Visualize a national health care system that includes the following: “Newborns and individuals turning age 65 would be automatically enrolled.” Feeling a little uneasy, a little uncomfortable with that word “automatically”? Then you probably won’t like the latest progressive plan to tamper with our medical delivery system. Even as President Trump and congressional Republicans work to dismantle the last attempt to deprive you of your health care autonomy, the people from whom the Democrats get many of their worst policy ideas have concocted another scheme to lift the burden of freedom from your shoulders. It’s called, “Medicare Extra for All.”
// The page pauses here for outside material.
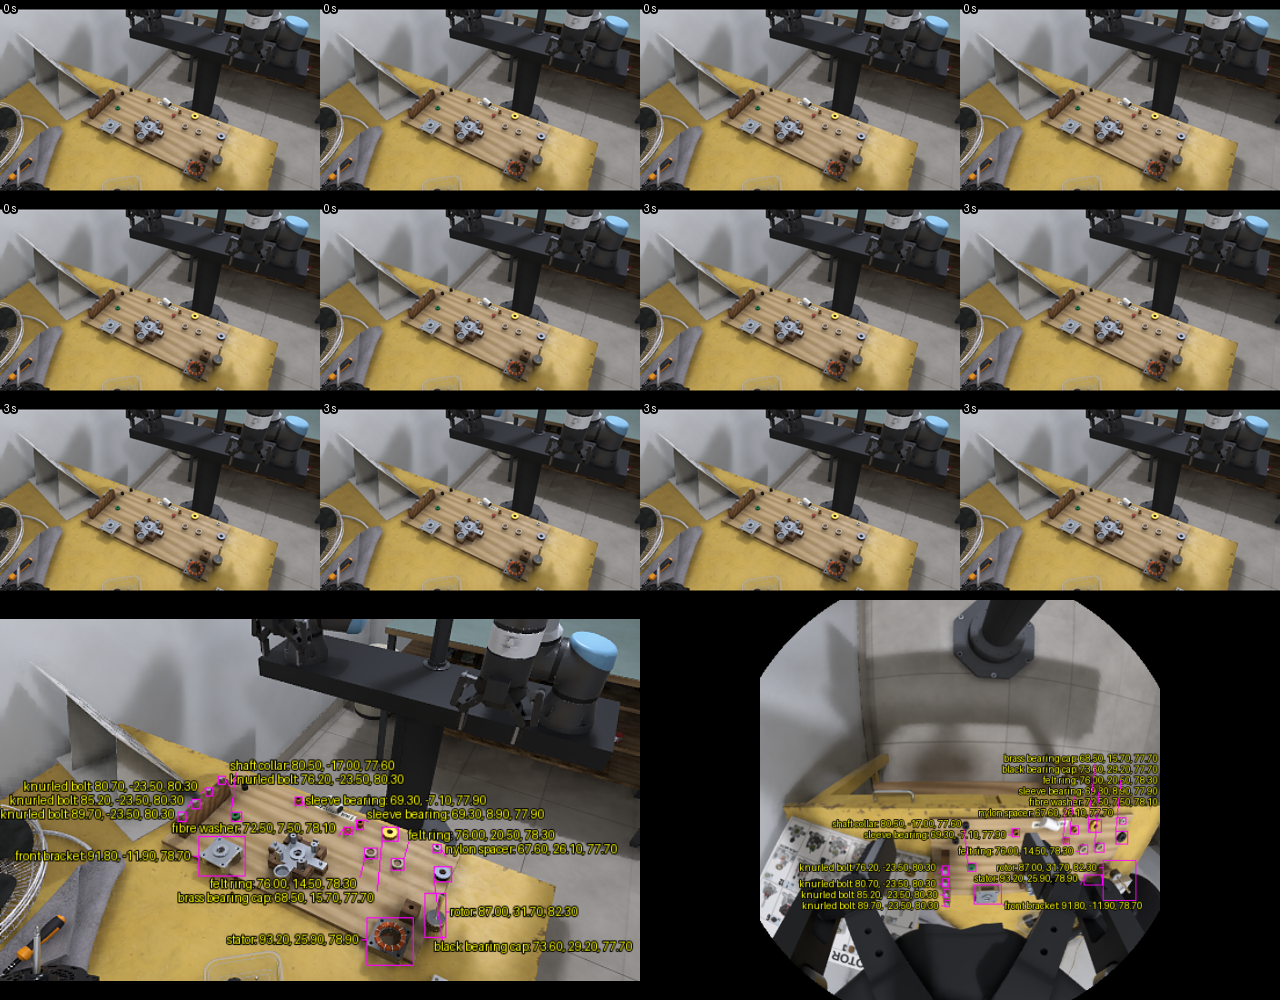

This plan is a brainstorm of the Center for American Progress (CAP), an “independent, nonpartisan” think tank founded by longtime Clinton creature John Podesta. Yep, the same John Podesta whose ineptitude featured so prominently in the email scandal that contributed to Her Majesty’s defeat in 2016. CAP’s stroke of genius is to combine Medicaid and the individual insurance market under the aegis of Medicare Extra. In addition to eliminating the individual insurance market, it would dramatically expand the nation’s most dysfunctional government health care program. It would also reinstate the hated individual mandate — with a vengeance:
Individuals who are not enrolled in other coverage would be automatically enrolled in Medicare Extra. Participating medical providers would facilitate this enrollment at the point of care. Premiums for individuals who are not enrolled in other coverage would be automatically collected through tax withholding and on tax returns.
If you gave this excerpt only a cursory glance, it’s worth another perusal. Not only will insurance coverage be mandatory under this scheme, it doesn’t fiddle around with nickel-and-dime fines, like the Obamacare tax-penalty that many simply ignored or escaped through various exemptions. If this plan becomes law, as it will if the voters are foolish enough to give the Democrats control of Congress and the White House again, the IRS will automatically collect premiums “through tax withholding.” In other words, the “extra” in the name of this plan refers to the amount of pressure the government would apply to ensure your submission to its will.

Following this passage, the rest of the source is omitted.